For additional information about the call right, please read “Description of Material Provisions of Our Partnership Agreement — Limited Call Right.”
 
Our partnership agreement limits our general partner’s fiduciary duties to unitholders and restricts the remedies available to unitholders for actions taken by our general partner that might otherwise constitute breaches of fiduciary duty.
 
Our partnership agreement contains provisions that reduce the standards to which our general partner would otherwise be held by state fiduciary duty law. For example, our partnership agreement:
 
  •  permits our general partner to make a number of decisions in its individual capacity, as opposed to in its capacity as our general partner.
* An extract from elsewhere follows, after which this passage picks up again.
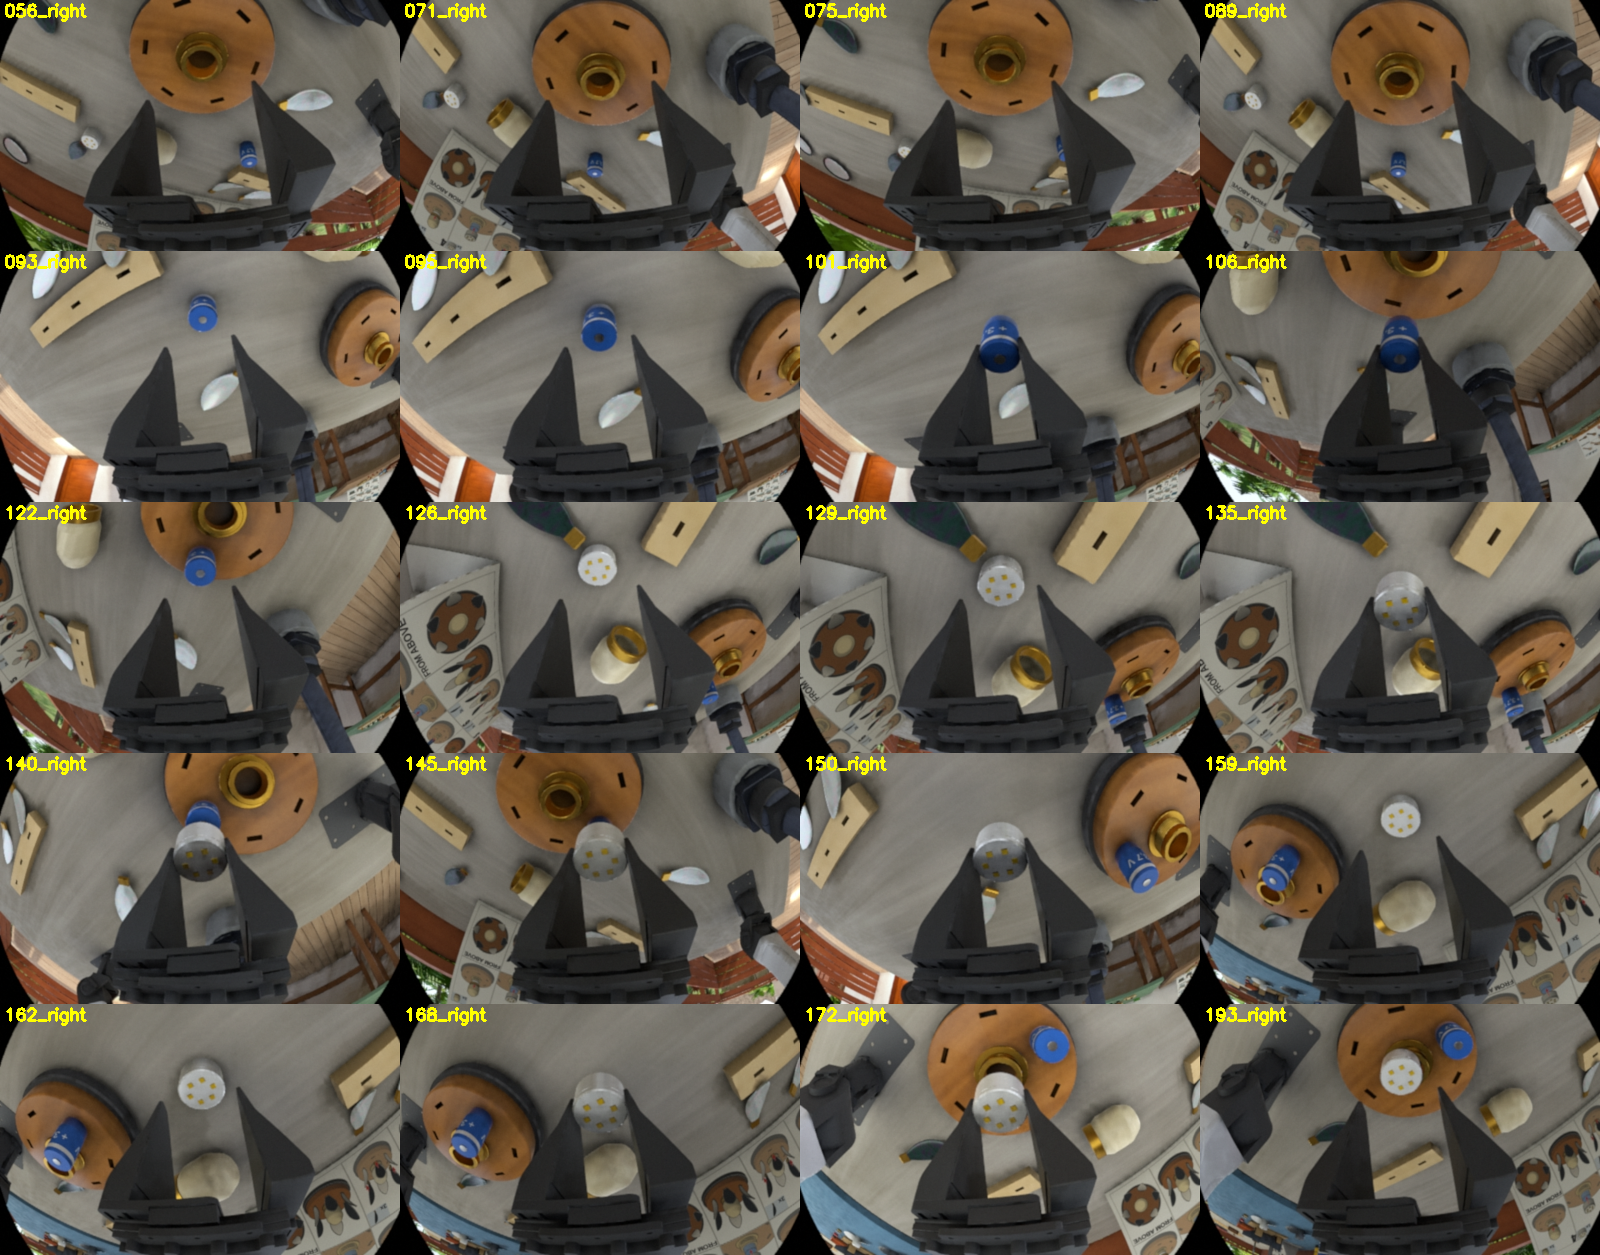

This entitles our general partner to consider only the interests and factors that it desires, and it has no duty or obligation to give any consideration to any interest of, or factors affecting, us, our affiliates or any limited partner. Decisions made by our general partner in its individual capacity will be made by a majority of the owners of our general partner, and not by the board of directors of our general partner. Examples include the exercise of its limited call right, its rights to vote or transfer the common units it owns, its registration rights and the determination of whether to consent to any merger or consolidation of the partnership or amendment to the partnership agreement;
 
  •  provides that our general partner shall not have any liability to us or our unitholders for decisions made in its capacity as general partner so long as it acted in good faith, meaning it believed that the decisions were in the best interests of the partnership;
 
  •  generally provides that affiliate transactions and resolutions of conflicts of interest not approved by the conflicts committee of the board of directors of our general partner and not involving a vote of unitholders must be on terms no less favorable to us than those generally provided to or available from unrelated third parties or be “fair and reasonable” to us and that, in determining whether a transaction or resolution is “fair and reasonable,” our general partner may consider the totality of the relationships between the parties involved, including other transactions that may be particularly advantageous or beneficial to us;
 
  •  provides that in resolving conflicts of interest, it will be presumed that in making its decision our general partner acted in good faith, and in any proceeding brought by or on behalf of any limited partner or us, the person bringing or prosecuting such proceeding will have the burden of overcoming such presumption; and
 
  •  provides that our general partner and its officers and directors will not be liable for monetary damages to us, our limited partners or assignees for any acts or omissions unless there has been a final and non-appealable judgment entered by a court of competent jurisdiction determining that the general partner or those other persons acted in bad faith or engaged in fraud or willful misconduct.
 
By purchasing a common unit, a unitholder will become bound by the provisions of our partnership agreement, including the provisions described above. Please read “Description of Our Common Units — Transfer of Units.”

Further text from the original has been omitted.